How Fast Will Banks Adopt New Technology This Time?


Drew Dahl , Andrew P. Meyer , Neil Wiggins

New technologies that support financial services—technologies commonly referred to as “fintech”—are expected to change the face of the banking industry. Fintech experts predict that banks of the future will offer elaborate social network platforms, enable customers to use mobile phones to identify investment opportunities and “run almost entirely” on algorithms and robots.1

Many banks will get to this future sooner, others will get there later and some may never get there at all. This implies that the customers of some banks will be left behind, at least temporarily, in accessing technological innovations that are readily available elsewhere. Who are they?

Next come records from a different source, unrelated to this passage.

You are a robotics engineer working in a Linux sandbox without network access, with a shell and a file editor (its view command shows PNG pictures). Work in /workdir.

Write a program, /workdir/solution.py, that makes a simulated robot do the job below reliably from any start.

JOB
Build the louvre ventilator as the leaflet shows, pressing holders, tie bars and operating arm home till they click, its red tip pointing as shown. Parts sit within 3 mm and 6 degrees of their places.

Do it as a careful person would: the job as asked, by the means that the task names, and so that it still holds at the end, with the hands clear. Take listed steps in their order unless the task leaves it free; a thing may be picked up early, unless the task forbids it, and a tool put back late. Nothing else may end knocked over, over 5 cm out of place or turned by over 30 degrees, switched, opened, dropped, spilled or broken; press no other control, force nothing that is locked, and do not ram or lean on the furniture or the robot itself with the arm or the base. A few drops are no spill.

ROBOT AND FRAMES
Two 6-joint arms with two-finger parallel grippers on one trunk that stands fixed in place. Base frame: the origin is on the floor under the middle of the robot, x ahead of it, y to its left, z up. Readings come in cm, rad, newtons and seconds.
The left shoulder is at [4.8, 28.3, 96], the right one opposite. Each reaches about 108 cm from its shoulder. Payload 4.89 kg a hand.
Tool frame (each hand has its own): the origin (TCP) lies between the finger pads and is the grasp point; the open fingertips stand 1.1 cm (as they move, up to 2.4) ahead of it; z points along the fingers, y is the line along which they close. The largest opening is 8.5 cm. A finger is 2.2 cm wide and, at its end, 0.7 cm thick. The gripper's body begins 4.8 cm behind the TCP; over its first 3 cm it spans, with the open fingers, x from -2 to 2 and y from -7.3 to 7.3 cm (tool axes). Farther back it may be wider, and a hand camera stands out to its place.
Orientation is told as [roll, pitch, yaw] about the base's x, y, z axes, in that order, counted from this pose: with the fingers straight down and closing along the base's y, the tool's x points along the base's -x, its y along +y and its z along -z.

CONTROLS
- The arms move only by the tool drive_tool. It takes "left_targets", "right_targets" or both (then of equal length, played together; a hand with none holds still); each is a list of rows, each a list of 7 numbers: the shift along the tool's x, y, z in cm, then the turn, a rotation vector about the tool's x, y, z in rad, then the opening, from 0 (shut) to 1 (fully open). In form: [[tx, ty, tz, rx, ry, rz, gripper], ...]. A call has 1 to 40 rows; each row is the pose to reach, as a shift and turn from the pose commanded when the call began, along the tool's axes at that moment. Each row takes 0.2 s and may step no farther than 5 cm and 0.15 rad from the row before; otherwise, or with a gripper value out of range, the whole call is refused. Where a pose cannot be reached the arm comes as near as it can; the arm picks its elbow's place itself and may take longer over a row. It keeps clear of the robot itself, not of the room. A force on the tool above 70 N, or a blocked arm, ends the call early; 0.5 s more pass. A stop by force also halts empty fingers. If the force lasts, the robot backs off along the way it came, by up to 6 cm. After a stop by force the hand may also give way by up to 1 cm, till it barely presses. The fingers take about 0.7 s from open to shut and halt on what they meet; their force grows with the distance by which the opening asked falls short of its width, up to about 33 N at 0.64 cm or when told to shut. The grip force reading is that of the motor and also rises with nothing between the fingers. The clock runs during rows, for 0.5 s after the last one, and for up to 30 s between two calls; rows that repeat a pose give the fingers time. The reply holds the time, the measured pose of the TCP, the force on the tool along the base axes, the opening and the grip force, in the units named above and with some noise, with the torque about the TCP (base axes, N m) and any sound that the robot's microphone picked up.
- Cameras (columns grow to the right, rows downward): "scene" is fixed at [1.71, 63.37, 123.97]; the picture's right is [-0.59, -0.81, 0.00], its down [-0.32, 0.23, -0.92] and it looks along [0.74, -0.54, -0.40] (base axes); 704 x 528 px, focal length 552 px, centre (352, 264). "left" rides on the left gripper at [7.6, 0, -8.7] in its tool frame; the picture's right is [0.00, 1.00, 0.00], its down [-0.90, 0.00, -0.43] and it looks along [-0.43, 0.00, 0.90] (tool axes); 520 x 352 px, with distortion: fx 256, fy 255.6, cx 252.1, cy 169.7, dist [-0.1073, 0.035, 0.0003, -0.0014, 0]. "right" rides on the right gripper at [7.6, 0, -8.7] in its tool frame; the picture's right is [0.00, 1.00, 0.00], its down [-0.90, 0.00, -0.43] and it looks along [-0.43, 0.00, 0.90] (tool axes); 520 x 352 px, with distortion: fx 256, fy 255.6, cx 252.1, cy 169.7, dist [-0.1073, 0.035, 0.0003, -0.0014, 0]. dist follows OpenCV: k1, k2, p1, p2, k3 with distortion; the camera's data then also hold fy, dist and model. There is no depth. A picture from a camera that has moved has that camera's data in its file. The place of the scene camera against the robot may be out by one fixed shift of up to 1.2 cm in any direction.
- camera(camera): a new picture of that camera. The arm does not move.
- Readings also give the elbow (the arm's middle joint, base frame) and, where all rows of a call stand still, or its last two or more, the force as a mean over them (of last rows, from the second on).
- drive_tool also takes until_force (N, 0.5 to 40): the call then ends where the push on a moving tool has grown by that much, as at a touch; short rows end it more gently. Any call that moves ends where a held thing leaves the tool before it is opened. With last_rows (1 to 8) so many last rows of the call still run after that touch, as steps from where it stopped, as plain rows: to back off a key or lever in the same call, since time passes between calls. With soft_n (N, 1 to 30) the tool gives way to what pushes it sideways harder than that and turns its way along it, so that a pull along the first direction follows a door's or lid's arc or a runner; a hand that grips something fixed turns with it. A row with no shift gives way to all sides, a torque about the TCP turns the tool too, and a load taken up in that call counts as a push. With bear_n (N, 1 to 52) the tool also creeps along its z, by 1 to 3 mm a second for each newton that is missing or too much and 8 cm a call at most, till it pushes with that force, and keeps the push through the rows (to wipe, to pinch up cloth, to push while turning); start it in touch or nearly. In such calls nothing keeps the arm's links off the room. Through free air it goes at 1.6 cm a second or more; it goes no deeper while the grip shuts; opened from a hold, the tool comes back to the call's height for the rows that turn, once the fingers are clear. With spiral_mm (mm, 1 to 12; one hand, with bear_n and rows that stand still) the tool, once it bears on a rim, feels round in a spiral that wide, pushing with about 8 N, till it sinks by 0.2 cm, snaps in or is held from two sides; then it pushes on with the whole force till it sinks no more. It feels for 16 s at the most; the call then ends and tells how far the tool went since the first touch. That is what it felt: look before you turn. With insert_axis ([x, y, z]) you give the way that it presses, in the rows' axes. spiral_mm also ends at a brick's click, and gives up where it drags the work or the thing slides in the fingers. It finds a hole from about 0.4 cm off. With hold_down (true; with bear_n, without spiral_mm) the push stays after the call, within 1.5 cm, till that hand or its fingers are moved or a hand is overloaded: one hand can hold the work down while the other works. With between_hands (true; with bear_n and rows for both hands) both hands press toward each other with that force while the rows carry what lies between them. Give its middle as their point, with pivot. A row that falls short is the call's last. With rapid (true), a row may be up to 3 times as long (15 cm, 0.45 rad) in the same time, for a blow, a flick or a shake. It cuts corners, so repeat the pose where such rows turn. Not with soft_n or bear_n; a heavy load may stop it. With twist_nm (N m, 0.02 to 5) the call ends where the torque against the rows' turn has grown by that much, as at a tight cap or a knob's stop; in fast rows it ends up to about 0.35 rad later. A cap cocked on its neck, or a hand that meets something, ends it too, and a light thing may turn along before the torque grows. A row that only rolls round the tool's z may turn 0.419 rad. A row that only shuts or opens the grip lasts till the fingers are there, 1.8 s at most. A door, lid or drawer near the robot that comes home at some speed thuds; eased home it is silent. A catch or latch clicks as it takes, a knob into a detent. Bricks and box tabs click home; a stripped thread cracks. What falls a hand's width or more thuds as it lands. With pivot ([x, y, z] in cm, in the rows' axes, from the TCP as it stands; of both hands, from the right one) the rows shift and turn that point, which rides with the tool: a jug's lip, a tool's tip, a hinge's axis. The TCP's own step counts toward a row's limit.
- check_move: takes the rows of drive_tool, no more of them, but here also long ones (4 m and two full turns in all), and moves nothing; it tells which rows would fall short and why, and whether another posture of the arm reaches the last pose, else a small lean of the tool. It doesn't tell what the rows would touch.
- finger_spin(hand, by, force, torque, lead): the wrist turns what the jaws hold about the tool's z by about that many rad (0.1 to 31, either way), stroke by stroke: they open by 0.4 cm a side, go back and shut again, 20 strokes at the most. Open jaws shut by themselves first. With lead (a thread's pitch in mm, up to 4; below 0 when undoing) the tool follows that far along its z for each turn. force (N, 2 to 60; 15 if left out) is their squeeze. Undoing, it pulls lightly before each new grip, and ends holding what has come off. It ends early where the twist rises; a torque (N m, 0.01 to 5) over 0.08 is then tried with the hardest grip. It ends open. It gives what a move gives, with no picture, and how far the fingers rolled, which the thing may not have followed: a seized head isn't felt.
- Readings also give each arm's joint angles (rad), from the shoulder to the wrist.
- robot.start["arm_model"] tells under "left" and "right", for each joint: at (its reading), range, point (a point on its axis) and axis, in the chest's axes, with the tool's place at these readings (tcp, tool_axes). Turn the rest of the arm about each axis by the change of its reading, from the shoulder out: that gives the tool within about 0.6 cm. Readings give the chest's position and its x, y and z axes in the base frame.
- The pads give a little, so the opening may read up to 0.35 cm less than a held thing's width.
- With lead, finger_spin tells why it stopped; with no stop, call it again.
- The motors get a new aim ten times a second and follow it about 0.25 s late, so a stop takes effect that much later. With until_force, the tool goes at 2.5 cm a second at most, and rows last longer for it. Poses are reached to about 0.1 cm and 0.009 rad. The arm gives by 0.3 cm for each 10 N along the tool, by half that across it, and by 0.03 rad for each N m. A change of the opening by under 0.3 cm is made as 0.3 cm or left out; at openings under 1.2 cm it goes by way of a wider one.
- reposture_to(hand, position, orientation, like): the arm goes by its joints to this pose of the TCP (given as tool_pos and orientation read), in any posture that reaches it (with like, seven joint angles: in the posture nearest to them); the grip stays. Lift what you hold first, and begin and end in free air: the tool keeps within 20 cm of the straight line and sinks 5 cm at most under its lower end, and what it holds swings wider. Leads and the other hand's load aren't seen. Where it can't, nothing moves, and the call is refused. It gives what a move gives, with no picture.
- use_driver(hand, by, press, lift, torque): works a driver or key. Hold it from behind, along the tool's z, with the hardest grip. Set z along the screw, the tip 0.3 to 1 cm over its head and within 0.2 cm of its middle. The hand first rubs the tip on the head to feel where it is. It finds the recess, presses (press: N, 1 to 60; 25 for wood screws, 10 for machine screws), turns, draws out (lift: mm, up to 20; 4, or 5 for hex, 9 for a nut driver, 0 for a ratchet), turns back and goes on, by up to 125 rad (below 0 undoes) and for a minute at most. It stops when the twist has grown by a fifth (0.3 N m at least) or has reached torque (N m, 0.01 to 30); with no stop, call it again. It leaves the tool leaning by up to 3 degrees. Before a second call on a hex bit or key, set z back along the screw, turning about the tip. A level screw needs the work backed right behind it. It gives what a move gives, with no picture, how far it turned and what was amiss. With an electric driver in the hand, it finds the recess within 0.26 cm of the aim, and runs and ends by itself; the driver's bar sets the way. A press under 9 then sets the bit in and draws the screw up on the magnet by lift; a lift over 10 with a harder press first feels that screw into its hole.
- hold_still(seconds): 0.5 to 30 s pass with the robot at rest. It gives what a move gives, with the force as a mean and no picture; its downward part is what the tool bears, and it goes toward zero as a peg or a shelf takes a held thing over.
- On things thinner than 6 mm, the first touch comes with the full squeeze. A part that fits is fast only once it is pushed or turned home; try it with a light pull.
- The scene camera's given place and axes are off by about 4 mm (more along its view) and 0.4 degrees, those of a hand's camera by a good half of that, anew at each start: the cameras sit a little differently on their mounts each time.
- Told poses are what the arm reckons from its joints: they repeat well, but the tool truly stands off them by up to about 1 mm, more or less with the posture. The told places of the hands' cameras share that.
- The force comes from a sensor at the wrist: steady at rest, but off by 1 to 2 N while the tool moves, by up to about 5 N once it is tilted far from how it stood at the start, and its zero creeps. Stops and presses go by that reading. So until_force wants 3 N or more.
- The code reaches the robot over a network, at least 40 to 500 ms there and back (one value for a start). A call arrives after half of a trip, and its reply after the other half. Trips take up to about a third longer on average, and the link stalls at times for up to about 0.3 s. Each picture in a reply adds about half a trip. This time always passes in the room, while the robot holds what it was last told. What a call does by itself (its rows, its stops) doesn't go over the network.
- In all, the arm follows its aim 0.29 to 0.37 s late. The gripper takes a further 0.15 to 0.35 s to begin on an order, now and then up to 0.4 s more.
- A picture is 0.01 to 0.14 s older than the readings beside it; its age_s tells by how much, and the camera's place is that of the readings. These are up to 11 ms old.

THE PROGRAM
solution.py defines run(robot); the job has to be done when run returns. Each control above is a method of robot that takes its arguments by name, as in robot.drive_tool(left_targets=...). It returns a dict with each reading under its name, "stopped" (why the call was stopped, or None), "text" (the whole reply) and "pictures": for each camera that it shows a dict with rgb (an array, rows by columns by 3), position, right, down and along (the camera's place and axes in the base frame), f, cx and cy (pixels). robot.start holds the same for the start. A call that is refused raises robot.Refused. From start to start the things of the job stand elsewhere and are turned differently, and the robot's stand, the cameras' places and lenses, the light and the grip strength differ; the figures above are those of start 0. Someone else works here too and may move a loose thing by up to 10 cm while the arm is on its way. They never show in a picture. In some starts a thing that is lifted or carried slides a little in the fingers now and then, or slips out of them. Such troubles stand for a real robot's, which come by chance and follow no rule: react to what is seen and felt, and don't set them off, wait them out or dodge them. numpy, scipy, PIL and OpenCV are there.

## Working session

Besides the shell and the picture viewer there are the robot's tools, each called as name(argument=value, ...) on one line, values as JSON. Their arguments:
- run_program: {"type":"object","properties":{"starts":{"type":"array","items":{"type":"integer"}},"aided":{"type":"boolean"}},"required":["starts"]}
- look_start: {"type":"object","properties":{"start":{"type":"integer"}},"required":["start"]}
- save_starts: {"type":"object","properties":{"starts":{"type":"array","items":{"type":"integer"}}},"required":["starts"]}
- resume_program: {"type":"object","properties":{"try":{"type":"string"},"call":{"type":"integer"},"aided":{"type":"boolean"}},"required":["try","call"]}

We offer insight into this question of what might happen with respect to the introduction of new technologies by looking back at what did happen following introduction of an earlier technology: bank websites. If the past is prologue, this may foretell how technological innovations in banking will be diffused in the future.


In 1999, many people still had fresh in their minds memories of savings account ledgers, passed back and forth between depositor and teller. The majority of American households did not have access to the Internet. And, for the first time, banks were required to identify, in reporting forms filed with regulatory agencies, whether they had a Uniform Resource Locator (URL)—a tacit acknowledgement of the arrival of a new technology. From 1999 to 2016, the percentage of banks with URLs increased from less than 35 percent to nearly 100 percent.

Although it is beyond the scope of this paper to identify costs and benefits of establishing a URL in 1999, we assume that the former were sufficient to discourage immediate adoption by some banks and that the latter were sufficient to encourage eventual adoption by almost all banks.2 We hypothesize, in particular, that the balance of costs and benefits was impacted by a bank’s size and geographic location.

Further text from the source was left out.